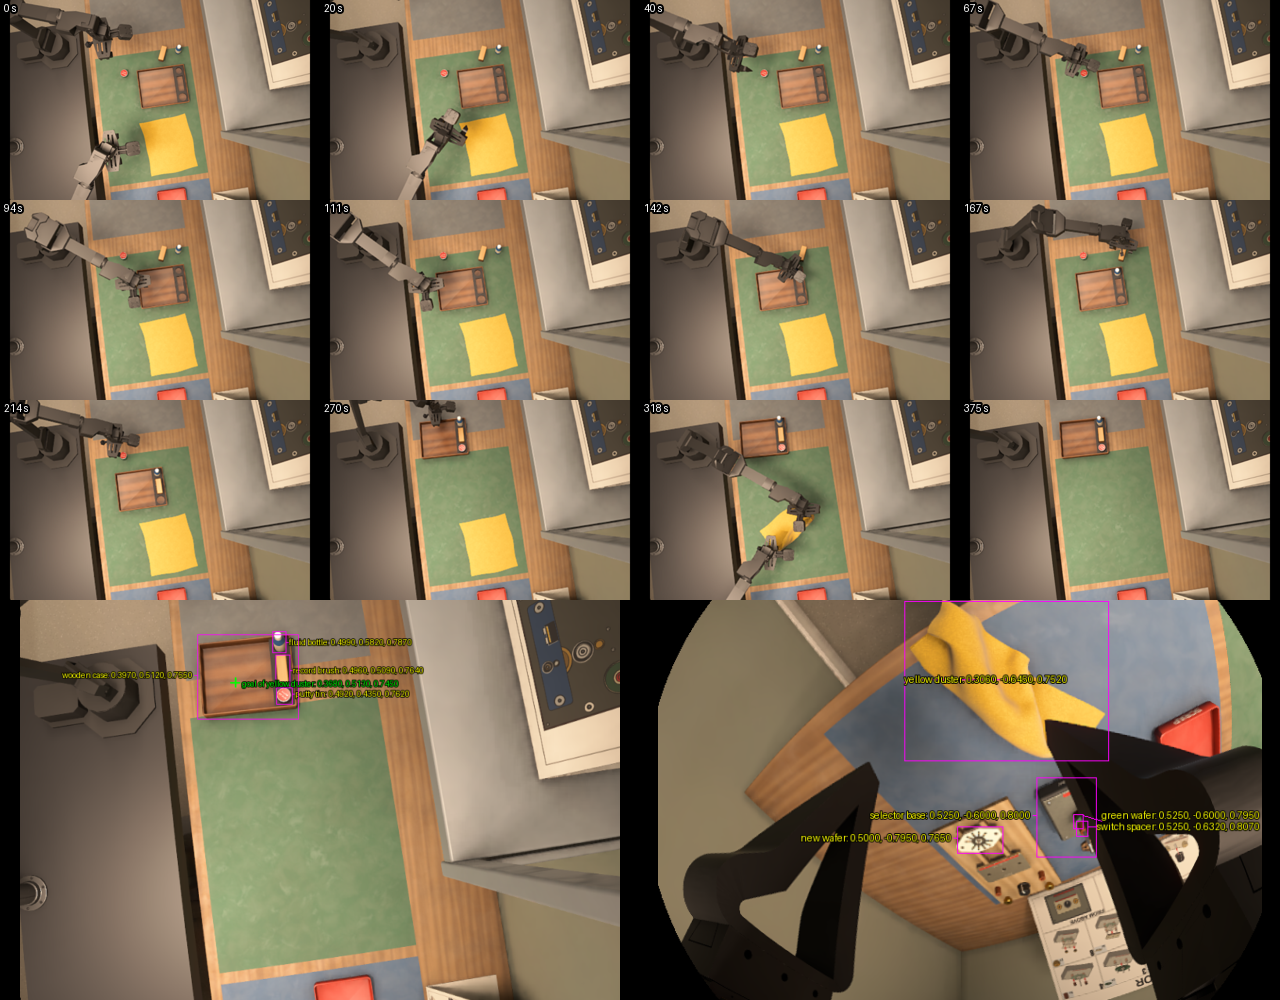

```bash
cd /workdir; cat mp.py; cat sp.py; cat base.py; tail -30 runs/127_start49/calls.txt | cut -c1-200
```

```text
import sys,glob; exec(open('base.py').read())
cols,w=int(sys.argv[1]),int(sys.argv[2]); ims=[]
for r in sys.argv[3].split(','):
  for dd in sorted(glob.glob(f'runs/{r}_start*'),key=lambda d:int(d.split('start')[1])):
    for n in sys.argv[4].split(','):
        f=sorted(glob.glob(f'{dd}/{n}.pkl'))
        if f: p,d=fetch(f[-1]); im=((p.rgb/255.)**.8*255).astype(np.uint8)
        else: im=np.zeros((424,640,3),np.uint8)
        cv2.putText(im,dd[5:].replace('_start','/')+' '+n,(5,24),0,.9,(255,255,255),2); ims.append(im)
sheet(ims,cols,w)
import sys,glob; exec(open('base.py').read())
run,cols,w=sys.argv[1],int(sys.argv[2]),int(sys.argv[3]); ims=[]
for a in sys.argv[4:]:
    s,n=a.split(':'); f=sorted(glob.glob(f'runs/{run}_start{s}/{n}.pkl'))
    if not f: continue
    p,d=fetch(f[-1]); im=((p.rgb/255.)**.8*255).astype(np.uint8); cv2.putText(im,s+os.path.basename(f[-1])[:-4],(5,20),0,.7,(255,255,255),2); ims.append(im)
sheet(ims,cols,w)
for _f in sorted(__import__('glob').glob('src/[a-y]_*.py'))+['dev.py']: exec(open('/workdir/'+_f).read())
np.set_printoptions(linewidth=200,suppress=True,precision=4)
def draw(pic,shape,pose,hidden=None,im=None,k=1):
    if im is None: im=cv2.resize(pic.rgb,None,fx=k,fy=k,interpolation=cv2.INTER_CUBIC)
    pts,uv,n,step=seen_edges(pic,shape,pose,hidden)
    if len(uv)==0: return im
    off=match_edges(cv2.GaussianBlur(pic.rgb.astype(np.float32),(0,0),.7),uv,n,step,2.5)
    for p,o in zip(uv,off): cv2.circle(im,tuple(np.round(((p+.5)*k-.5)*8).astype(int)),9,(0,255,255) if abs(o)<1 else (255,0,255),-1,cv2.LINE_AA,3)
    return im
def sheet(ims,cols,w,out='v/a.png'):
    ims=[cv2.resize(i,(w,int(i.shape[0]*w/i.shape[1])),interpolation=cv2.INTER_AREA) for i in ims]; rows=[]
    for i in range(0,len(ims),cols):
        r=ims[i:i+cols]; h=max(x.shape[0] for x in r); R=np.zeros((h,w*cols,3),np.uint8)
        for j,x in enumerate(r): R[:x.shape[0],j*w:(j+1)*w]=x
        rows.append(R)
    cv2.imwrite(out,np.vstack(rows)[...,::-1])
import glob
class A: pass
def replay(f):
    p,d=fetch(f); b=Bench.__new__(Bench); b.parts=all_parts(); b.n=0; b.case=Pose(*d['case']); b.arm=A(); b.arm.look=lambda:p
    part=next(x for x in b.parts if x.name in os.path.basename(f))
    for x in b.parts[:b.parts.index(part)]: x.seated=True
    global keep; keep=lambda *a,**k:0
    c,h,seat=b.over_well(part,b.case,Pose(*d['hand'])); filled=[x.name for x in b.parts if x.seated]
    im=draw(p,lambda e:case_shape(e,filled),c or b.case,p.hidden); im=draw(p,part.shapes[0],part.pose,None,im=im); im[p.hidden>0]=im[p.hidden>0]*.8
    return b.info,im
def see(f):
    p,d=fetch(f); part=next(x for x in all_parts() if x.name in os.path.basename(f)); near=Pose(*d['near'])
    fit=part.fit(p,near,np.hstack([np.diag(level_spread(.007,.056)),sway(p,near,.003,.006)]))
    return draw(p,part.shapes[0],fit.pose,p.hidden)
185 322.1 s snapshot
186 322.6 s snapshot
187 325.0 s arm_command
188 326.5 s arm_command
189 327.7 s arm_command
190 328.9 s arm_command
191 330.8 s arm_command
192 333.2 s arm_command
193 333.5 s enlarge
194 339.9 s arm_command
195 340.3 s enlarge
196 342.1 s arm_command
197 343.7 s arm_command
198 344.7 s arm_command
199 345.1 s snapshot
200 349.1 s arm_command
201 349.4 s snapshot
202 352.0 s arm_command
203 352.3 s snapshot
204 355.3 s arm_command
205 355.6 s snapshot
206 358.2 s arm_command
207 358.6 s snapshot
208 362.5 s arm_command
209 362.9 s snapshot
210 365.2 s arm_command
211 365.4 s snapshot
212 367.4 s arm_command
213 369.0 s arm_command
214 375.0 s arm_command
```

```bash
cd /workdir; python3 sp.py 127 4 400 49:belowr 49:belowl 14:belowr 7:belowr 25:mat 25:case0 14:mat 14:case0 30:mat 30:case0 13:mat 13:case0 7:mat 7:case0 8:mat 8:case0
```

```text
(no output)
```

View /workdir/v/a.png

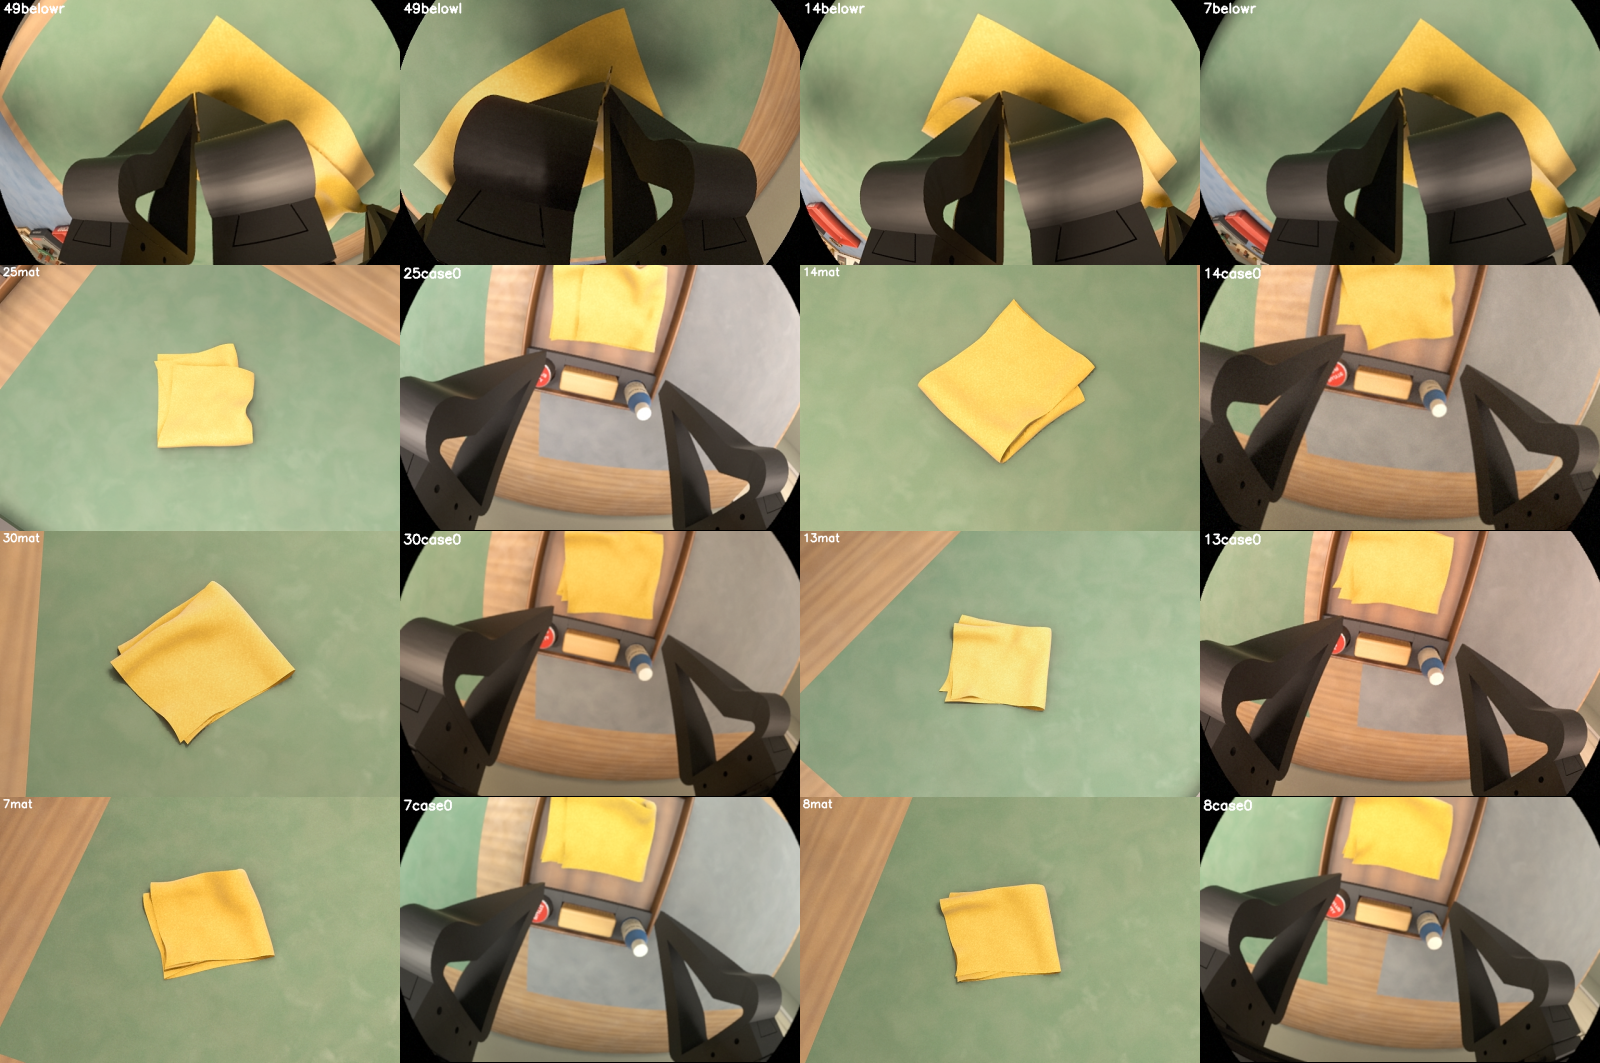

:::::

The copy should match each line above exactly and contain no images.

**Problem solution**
```bash
cd /workdir; cat mp.py; cat sp.py; cat base.py; tail -30 runs/127_start49/calls.txt | cut -c1-200
```

```text
import sys,glob; exec(open('base.py').read())
cols,w=int(sys.argv[1]),int(sys.argv[2]); ims=[]
for r in sys.argv[3].split(','):
  for dd in sorted(glob.glob(f'runs/{r}_start*'),key=lambda d:int(d.split('start')[1])):
    for n in sys.argv[4].split(','):
        f=sorted(glob.glob(f'{dd}/{n}.pkl'))
        if f: p,d=fetch(f[-1]); im=((p.rgb/255.)**.8*255).astype(np.uint8)
        else: im=np.zeros((424,640,3),np.uint8)
        cv2.putText(im,dd[5:].replace('_start','/')+' '+n,(5,24),0,.9,(255,255,255),2); ims.append(im)
sheet(ims,cols,w)
import sys,glob; exec(open('base.py').read())
run,cols,w=sys.argv[1],int(sys.argv[2]),int(sys.argv[3]); ims=[]
for a in sys.argv[4:]:
    s,n=a.split(':'); f=sorted(glob.glob(f'runs/{run}_start{s}/{n}.pkl'))
    if not f: continue
    p,d=fetch(f[-1]); im=((p.rgb/255.)**.8*255).astype(np.uint8); cv2.putText(im,s+os.path.basename(f[-1])[:-4],(5,20),0,.7,(255,255,255),2); ims.append(im)
sheet(ims,cols,w)
for _f in sorted(__import__('glob').glob('src/[a-y]_*.py'))+['dev.py']: exec(open('/workdir/'+_f).read())
np.set_printoptions(linewidth=200,suppress=True,precision=4)
def draw(pic,shape,pose,hidden=None,im=None,k=1):
    if im is None: im=cv2.resize(pic.rgb,None,fx=k,fy=k,interpolation=cv2.INTER_CUBIC)
    pts,uv,n,step=seen_edges(pic,shape,pose,hidden)
    if len(uv)==0: return im
    off=match_edges(cv2.GaussianBlur(pic.rgb.astype(np.float32),(0,0),.7),uv,n,step,2.5)
    for p,o in zip(uv,off): cv2.circle(im,tuple(np.round(((p+.5)*k-.5)*8).astype(int)),9,(0,255,255) if abs(o)<1 else (255,0,255),-1,cv2.LINE_AA,3)
    return im
def sheet(ims,cols,w,out='v/a.png'):
    ims=[cv2.resize(i,(w,int(i.shape[0]*w/i.shape[1])),interpolation=cv2.INTER_AREA) for i in ims]; rows=[]
    for i in range(0,len(ims),cols):
        r=ims[i:i+cols]; h=max(x.shape[0] for x in r); R=np.zeros((h,w*cols,3),np.uint8)
        for j,x in enumerate(r): R[:x.shape[0],j*w:(j+1)*w]=x
        rows.append(R)
    cv2.imwrite(out,np.vstack(rows)[...,::-1])
import glob
class A: pass
def replay(f):
    p,d=fetch(f); b=Bench.__new__(Bench); b.parts=all_parts(); b.n=0; b.case=Pose(*d['case']); b.arm=A(); b.arm.look=lambda:p
    part=next(x for x in b.parts if x.name in os.path.basename(f))
    for x in b.parts[:b.parts.index(part)]: x.seated=True
    global keep; keep=lambda *a,**k:0
    c,h,seat=b.over_well(part,b.case,Pose(*d['hand'])); filled=[x.name for x in b.parts if x.seated]
    im=draw(p,lambda e:case_shape(e,filled),c or b.case,p.hidden); im=draw(p,part.shapes[0],part.pose,None,im=im); im[p.hidden>0]=im[p.hidden>0]*.8
    return b.info,im
def see(f):
    p,d=fetch(f); part=next(x for x in all_parts() if x.name in os.path.basename(f)); near=Pose(*d['near'])
    fit=part.fit(p,near,np.hstack([np.diag(level_spread(.007,.056)),sway(p,near,.003,.006)]))
    return draw(p,part.shapes[0],fit.pose,p.hidden)
185 322.1 s snapshot
186 322.6 s snapshot
187 325.0 s arm_command
188 326.5 s arm_command
189 327.7 s arm_command
190 328.9 s arm_command
191 330.8 s arm_command
192 333.2 s arm_command
193 333.5 s enlarge
194 339.9 s arm_command
195 340.3 s enlarge
196 342.1 s arm_command
197 343.7 s arm_command
198 344.7 s arm_command
199 345.1 s snapshot
200 349.1 s arm_command
201 349.4 s snapshot
202 352.0 s arm_command
203 352.3 s snapshot
204 355.3 s arm_command
205 355.6 s snapshot
206 358.2 s arm_command
207 358.6 s snapshot
208 362.5 s arm_command
209 362.9 s snapshot
210 365.2 s arm_command
211 365.4 s snapshot
212 367.4 s arm_command
213 369.0 s arm_command
214 375.0 s arm_command
```

```bash
cd /workdir; python3 sp.py 127 4 400 49:belowr 49:belowl 14:belowr 7:belowr 25:mat 25:case0 14:mat 14:case0 30:mat 30:case0 13:mat 13:case0 7:mat 7:case0 8:mat 8:case0
```

```text
(no output)
```

View /workdir/v/a.png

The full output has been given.